Se n'è presa cura con l'intera famiglia, ma mostrando un'energia, un piglio e una determinazione da generale dell'esercito, senza volerne sapere di ritrarsi neppure un giorno nelle retrovie e restando baluardo in prima linea, come se fosse compito suo soltanto, dimostrando un legame più simile tra madre e figlio che tra moglie e marito.
Il vuoto che Angelo ha lasciato, per chi gli voleva bene, per chi da lui è stato generato, si riparerà, poco a poco, ne sono certo, non esistendo cicatrice più tenace del tempo.
La lezione che abbiamo imparato in questi anni da Assunta mi auguro invece non passi mai, poiché riguarda ciò che di più intimo ed originale ha l'essere umano. Una grandezza racchiusa nella semplicità della pazienza, nella condivisione della sofferenza, nel sacrificio fatto senza pretendere medaglie al petto, in silenzio, per "amore" appunto.
Ne scrivo qui, ignorando il suo riserbo, poiché credo sia giusto dire grazie a lei e alle moltissime Assunta - madri, mogli, figlie, figli, mariti, padri, fratelli, sorelle... - che in silenzio danno il meglio di sé aiutando chi è a loro vicino.

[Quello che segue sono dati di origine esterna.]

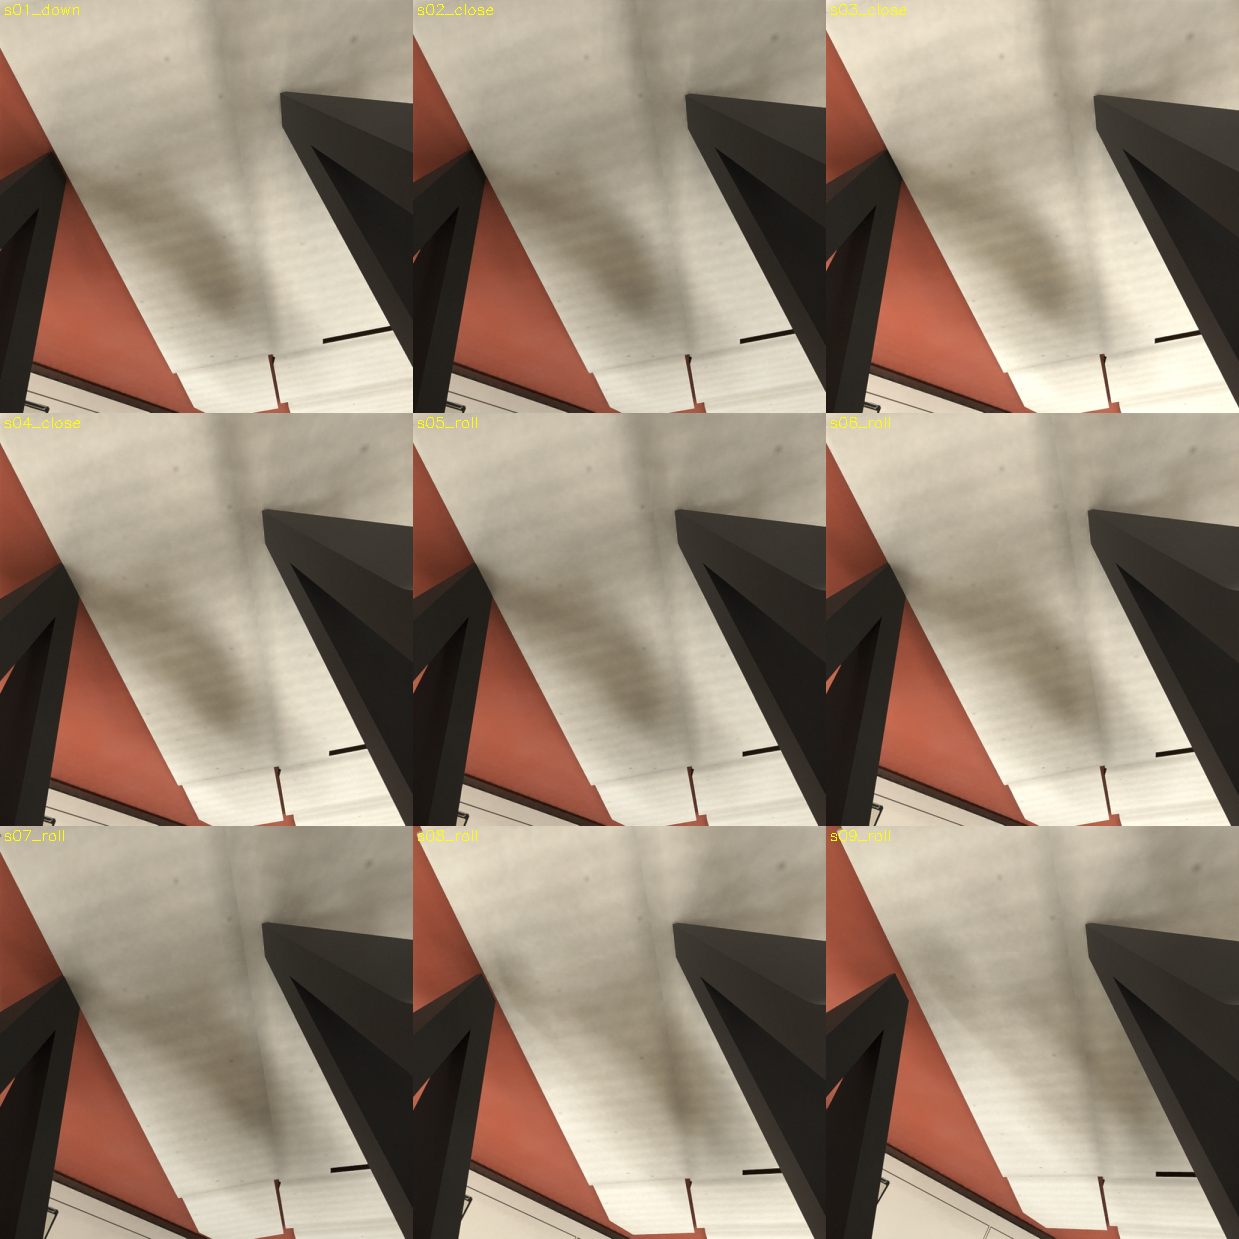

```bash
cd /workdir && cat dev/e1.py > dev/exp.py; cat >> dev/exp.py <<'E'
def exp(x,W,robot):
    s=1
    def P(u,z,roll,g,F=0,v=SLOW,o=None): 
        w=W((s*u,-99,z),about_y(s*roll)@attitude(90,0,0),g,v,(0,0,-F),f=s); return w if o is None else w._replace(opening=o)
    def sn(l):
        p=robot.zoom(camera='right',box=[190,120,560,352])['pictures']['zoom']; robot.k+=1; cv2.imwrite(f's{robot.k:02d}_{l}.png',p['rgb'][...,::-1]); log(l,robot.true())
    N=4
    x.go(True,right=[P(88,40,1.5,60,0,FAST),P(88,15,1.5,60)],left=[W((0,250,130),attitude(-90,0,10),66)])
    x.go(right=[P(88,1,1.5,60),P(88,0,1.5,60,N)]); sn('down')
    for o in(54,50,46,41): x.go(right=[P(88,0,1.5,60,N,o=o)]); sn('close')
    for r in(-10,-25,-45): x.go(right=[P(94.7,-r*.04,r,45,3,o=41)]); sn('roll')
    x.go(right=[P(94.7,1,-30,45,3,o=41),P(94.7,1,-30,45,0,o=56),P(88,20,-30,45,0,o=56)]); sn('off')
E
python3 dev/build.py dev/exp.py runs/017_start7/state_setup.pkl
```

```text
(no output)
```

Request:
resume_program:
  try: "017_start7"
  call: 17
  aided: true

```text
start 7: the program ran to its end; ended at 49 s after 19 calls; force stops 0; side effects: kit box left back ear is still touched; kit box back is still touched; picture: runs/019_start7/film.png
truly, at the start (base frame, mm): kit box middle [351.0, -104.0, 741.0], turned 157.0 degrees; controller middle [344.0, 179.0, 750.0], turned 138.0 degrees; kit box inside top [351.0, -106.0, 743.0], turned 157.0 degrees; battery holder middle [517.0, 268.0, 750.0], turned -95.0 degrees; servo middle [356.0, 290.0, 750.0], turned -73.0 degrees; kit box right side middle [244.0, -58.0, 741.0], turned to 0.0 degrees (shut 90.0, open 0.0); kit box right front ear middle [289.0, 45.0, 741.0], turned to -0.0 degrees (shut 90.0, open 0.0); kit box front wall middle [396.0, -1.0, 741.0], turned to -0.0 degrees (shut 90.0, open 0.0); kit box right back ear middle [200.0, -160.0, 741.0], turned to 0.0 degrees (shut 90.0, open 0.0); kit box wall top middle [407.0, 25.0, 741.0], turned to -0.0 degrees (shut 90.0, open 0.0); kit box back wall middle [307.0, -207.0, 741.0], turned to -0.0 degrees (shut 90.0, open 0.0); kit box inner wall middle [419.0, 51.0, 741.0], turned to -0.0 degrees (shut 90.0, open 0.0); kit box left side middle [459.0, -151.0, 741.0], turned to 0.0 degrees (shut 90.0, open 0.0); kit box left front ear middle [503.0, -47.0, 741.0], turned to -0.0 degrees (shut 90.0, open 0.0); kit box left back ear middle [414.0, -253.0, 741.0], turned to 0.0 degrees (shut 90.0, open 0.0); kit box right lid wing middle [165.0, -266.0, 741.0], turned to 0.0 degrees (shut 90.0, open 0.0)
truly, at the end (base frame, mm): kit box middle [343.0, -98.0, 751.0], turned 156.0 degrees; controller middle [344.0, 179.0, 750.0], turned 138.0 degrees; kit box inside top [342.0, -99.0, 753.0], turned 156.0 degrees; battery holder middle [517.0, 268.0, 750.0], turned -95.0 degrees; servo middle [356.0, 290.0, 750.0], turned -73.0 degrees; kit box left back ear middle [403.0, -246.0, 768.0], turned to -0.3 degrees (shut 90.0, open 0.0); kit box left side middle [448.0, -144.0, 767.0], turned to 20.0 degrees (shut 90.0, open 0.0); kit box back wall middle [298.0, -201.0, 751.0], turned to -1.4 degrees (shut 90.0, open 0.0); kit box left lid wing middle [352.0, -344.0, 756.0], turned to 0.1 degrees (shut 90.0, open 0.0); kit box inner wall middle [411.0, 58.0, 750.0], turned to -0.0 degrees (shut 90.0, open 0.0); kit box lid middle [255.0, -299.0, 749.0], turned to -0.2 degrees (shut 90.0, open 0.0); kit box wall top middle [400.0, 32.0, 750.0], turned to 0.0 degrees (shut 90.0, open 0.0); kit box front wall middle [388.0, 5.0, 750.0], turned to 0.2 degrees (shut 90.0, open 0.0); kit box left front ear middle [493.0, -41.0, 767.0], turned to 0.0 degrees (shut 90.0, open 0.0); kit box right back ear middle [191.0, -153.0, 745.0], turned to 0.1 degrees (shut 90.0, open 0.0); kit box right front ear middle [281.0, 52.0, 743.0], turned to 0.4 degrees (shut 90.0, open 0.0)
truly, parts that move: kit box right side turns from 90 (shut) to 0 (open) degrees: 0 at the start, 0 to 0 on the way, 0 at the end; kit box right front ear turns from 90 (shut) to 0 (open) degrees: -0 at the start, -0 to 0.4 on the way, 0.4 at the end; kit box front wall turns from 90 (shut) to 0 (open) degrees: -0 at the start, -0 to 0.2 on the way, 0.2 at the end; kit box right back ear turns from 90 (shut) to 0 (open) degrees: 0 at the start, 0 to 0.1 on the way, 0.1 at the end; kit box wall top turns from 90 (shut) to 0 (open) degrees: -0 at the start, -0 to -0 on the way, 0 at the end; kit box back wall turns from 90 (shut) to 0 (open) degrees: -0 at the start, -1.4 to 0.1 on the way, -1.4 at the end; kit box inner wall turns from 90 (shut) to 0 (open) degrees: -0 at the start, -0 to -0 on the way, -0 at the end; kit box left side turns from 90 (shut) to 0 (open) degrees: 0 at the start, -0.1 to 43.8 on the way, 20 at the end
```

P.S. Ieri a Flavia, sua figlia, ho detto che le parole in certi momenti non servono. Lo penso davvero. Il dolore per la morte del padre lascia ciascun figlio solo, smarrito, e non esiste consolazione immediata, efficace. Si resta come sospesi su una rupe e non passa fino a che in quel mare non si cade dentro: si può trattenere il fiato più a lungo possibile oppure bere subito l'acqua d'un fiato, si torna alla serenità soltanto riemergendo in superficie e ricominciando a respirare nuotando, pian piano.

sabato 2 marzo 2019

Dritto negli occhi (Vedere, pienamente)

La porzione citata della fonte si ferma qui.